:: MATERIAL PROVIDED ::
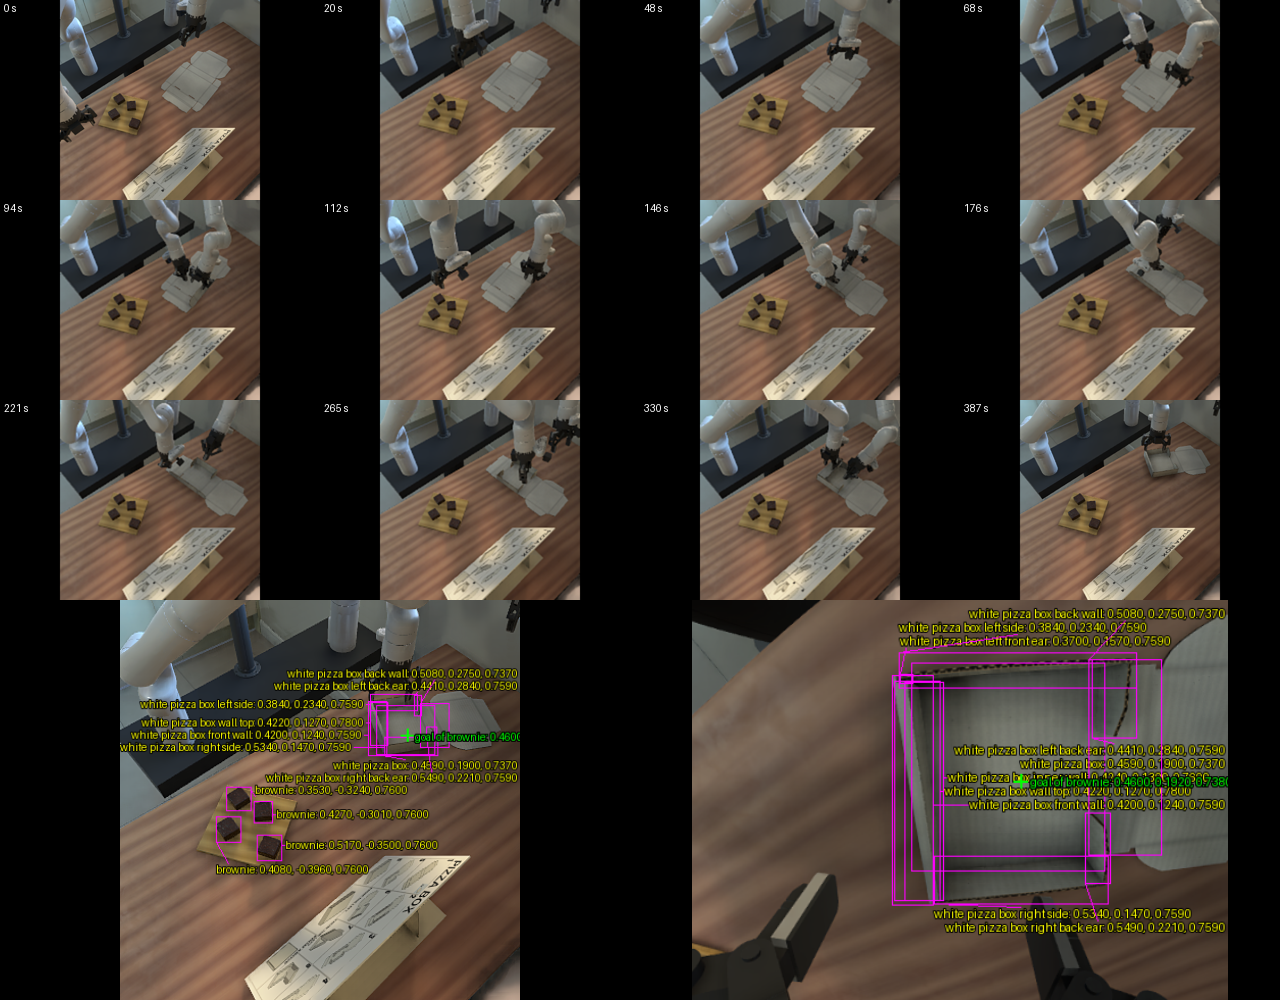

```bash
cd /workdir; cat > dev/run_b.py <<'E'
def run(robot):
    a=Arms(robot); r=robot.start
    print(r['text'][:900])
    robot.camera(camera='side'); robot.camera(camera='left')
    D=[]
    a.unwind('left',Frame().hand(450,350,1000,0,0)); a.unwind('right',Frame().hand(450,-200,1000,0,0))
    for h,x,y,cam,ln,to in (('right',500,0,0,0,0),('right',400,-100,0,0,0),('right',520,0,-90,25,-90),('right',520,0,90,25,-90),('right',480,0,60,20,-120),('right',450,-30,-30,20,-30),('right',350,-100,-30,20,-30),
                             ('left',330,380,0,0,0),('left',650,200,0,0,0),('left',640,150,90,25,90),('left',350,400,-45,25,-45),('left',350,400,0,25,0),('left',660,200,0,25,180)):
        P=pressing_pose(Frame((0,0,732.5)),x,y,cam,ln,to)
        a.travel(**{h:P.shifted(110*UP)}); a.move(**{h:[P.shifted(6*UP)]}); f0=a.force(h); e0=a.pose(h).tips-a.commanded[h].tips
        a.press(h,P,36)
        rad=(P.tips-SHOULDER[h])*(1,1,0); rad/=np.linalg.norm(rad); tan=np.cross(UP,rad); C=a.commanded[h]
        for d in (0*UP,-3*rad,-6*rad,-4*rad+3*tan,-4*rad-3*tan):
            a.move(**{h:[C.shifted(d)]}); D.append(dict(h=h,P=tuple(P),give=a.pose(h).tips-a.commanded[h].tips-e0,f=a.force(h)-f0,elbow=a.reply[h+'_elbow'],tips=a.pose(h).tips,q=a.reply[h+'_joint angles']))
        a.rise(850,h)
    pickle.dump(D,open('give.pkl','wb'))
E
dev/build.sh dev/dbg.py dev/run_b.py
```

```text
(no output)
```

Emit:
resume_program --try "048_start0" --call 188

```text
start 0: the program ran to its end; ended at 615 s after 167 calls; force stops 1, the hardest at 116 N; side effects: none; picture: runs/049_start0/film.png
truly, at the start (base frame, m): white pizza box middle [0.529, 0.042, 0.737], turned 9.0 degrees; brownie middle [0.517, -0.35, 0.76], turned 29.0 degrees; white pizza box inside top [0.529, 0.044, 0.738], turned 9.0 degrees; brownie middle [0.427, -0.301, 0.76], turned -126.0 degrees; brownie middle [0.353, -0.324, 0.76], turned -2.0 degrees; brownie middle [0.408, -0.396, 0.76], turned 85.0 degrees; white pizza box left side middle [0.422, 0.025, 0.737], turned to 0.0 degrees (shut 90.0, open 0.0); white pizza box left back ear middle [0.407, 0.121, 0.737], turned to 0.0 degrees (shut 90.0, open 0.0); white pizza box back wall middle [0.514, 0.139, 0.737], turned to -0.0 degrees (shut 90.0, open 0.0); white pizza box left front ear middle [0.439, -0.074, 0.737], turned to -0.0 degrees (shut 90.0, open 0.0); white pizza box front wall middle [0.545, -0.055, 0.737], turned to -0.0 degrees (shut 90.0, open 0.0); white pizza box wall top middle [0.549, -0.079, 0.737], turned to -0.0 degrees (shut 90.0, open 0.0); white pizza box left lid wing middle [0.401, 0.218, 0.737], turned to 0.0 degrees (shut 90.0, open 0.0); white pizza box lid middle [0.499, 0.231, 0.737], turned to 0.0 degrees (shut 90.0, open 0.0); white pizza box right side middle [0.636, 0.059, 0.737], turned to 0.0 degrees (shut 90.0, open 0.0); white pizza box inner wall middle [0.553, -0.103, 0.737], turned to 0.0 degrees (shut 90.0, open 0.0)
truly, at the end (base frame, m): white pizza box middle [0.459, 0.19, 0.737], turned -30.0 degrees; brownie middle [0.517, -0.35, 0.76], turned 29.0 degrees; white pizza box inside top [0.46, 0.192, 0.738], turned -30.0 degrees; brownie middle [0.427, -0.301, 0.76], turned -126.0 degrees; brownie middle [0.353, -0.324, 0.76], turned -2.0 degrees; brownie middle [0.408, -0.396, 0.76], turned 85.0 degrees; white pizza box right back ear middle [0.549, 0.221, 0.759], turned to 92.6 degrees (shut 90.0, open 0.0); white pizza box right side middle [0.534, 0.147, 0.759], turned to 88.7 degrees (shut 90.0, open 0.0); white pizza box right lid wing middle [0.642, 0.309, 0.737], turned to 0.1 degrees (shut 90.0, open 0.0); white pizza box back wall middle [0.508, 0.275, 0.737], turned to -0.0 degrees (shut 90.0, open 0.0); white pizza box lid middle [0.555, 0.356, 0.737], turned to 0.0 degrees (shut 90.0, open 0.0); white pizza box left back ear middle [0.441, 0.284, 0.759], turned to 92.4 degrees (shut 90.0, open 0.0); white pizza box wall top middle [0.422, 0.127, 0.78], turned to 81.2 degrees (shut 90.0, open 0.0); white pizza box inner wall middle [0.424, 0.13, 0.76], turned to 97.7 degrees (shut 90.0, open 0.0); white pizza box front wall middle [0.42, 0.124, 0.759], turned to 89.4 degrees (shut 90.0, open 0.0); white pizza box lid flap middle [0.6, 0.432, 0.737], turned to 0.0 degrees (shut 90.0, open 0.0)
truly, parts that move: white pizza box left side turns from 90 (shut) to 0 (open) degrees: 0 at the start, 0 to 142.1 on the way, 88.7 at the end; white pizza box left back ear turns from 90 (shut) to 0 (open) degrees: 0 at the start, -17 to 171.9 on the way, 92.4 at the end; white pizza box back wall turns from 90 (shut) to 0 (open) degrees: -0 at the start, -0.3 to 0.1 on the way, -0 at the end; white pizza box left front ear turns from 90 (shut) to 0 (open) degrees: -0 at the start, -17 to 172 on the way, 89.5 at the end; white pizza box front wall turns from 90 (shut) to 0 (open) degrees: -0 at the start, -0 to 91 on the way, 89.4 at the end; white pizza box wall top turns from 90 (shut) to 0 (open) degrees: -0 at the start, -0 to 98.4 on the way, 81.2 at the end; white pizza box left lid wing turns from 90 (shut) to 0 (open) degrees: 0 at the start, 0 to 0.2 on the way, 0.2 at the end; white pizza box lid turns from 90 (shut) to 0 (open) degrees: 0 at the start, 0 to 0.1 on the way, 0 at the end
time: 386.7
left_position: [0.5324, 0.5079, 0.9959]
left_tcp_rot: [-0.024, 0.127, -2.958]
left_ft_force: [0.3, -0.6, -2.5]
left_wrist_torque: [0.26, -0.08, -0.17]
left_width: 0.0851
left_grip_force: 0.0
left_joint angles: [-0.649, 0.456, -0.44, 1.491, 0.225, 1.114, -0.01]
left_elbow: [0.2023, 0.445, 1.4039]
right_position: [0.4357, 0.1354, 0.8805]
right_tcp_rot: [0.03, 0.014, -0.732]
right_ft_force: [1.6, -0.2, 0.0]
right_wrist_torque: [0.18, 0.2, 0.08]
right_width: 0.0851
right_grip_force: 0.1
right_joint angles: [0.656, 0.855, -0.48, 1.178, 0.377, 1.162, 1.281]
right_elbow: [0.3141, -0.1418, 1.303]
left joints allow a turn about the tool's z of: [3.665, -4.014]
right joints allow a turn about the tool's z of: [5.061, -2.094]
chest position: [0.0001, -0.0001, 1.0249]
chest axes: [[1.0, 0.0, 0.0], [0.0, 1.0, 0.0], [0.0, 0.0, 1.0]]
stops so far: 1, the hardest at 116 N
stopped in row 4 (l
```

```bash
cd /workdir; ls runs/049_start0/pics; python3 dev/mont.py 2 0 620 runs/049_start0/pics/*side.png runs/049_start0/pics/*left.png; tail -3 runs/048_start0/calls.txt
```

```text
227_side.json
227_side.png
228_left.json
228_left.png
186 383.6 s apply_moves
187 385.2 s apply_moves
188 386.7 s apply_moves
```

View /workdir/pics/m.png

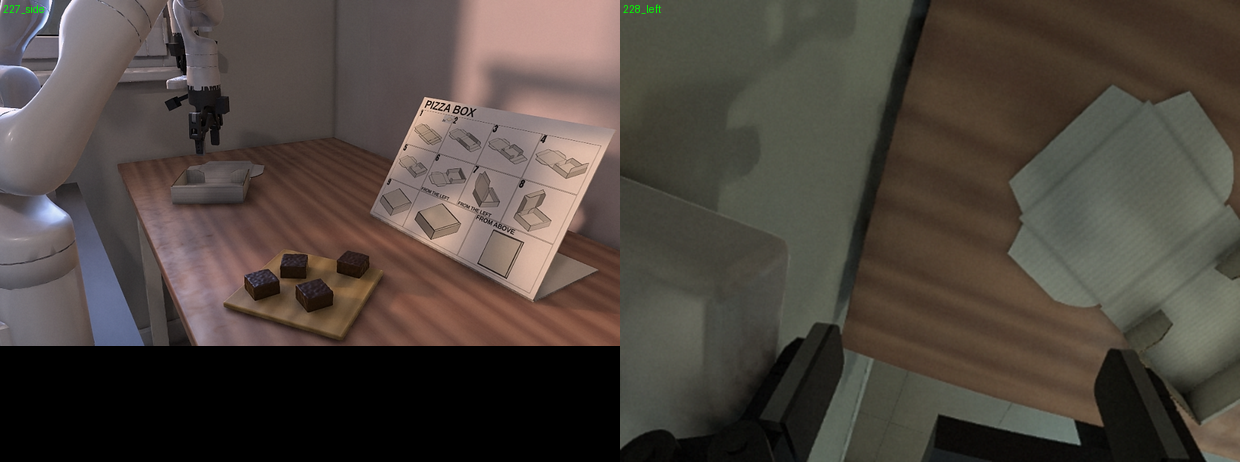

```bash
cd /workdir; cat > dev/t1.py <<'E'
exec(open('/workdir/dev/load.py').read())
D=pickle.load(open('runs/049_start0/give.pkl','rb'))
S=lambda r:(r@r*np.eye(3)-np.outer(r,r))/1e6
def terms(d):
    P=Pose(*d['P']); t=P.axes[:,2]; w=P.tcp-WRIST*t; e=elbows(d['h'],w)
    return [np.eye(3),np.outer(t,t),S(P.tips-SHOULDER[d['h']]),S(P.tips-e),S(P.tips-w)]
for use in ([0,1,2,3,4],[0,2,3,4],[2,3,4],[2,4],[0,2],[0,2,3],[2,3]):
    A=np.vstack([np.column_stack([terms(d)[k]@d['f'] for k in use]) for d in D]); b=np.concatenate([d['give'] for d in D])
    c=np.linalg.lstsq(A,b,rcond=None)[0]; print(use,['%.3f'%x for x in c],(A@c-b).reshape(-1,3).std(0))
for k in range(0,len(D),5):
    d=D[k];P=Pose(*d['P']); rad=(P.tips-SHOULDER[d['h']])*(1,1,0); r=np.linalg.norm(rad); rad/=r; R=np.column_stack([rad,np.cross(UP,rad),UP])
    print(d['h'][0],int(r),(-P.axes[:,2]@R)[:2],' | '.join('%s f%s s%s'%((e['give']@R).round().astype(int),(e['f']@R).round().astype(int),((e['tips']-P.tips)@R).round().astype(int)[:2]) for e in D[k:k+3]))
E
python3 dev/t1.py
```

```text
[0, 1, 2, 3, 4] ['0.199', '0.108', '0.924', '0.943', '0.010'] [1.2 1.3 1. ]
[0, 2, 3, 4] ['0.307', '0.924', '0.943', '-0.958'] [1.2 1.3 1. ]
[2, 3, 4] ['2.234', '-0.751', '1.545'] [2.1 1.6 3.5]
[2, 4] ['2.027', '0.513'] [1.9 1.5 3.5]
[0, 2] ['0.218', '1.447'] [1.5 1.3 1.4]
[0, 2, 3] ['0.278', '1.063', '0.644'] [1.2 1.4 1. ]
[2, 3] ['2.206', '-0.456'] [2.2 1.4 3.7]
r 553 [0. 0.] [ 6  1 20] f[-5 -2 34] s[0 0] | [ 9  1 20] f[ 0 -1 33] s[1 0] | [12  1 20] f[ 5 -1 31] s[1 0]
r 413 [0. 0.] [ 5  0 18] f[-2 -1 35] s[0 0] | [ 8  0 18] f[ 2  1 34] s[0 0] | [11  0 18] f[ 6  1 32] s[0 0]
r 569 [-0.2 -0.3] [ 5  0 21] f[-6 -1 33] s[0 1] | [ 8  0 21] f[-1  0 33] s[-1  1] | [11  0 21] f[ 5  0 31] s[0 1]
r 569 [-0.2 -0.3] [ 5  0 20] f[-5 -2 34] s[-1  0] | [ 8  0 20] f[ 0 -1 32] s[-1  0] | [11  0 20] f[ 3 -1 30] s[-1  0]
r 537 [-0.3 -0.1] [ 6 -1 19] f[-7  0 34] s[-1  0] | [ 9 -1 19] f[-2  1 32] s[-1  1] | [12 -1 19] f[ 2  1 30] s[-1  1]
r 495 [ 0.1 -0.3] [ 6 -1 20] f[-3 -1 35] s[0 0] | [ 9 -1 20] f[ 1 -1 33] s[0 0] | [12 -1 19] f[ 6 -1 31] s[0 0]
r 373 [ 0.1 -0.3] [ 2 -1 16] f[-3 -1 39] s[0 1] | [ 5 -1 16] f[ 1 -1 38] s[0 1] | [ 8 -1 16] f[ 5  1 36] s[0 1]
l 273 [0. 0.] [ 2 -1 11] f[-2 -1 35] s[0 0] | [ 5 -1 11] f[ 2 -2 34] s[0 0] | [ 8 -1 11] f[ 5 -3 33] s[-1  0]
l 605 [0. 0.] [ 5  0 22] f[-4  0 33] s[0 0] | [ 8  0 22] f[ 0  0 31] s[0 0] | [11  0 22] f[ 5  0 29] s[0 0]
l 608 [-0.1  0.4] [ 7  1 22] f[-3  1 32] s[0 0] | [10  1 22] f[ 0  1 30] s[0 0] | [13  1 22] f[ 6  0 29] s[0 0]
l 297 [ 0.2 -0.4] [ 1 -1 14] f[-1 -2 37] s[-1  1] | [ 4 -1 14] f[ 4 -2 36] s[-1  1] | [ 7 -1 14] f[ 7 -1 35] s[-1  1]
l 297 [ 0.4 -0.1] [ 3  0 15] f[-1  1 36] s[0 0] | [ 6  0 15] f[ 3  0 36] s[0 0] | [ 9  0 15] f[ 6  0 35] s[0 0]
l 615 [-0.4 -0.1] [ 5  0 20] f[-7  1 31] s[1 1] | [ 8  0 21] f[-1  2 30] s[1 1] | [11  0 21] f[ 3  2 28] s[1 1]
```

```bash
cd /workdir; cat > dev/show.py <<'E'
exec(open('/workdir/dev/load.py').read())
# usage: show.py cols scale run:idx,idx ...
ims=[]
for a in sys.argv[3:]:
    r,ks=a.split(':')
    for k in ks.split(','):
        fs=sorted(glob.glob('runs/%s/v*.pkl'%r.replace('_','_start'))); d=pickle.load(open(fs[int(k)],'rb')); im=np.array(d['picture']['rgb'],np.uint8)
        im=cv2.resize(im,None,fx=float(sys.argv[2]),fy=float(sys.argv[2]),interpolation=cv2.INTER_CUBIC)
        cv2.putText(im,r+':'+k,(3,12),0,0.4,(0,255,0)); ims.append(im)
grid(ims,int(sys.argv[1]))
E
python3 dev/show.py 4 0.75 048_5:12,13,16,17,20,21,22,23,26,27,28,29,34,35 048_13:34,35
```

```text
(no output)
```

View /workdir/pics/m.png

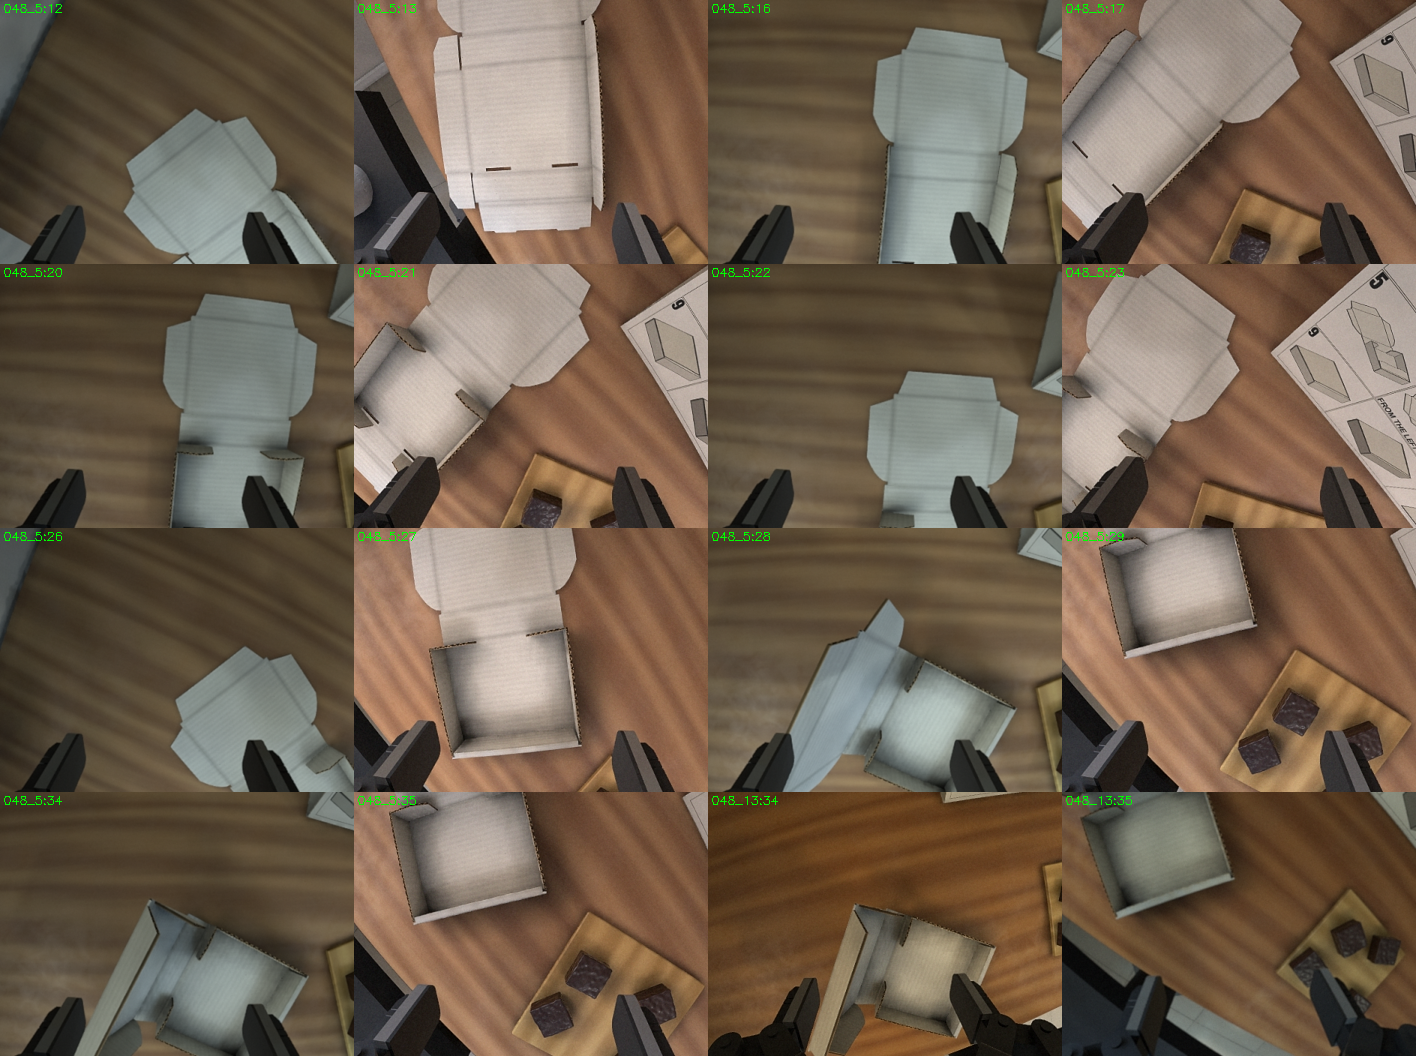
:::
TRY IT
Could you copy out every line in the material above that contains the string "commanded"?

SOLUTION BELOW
        a.travel(**{h:P.shifted(110*UP)}); a.move(**{h:[P.shifted(6*UP)]}); f0=a.force(h); e0=a.pose(h).tips-a.commanded[h].tips
        rad=(P.tips-SHOULDER[h])*(1,1,0); rad/=np.linalg.norm(rad); tan=np.cross(UP,rad); C=a.commanded[h]
            a.move(**{h:[C.shifted(d)]}); D.append(dict(h=h,P=tuple(P),give=a.pose(h).tips-a.commanded[h].tips-e0,f=a.force(h)-f0,elbow=a.reply[h+'_elbow'],tips=a.pose(h).tips,q=a.reply[h+'_joint angles']))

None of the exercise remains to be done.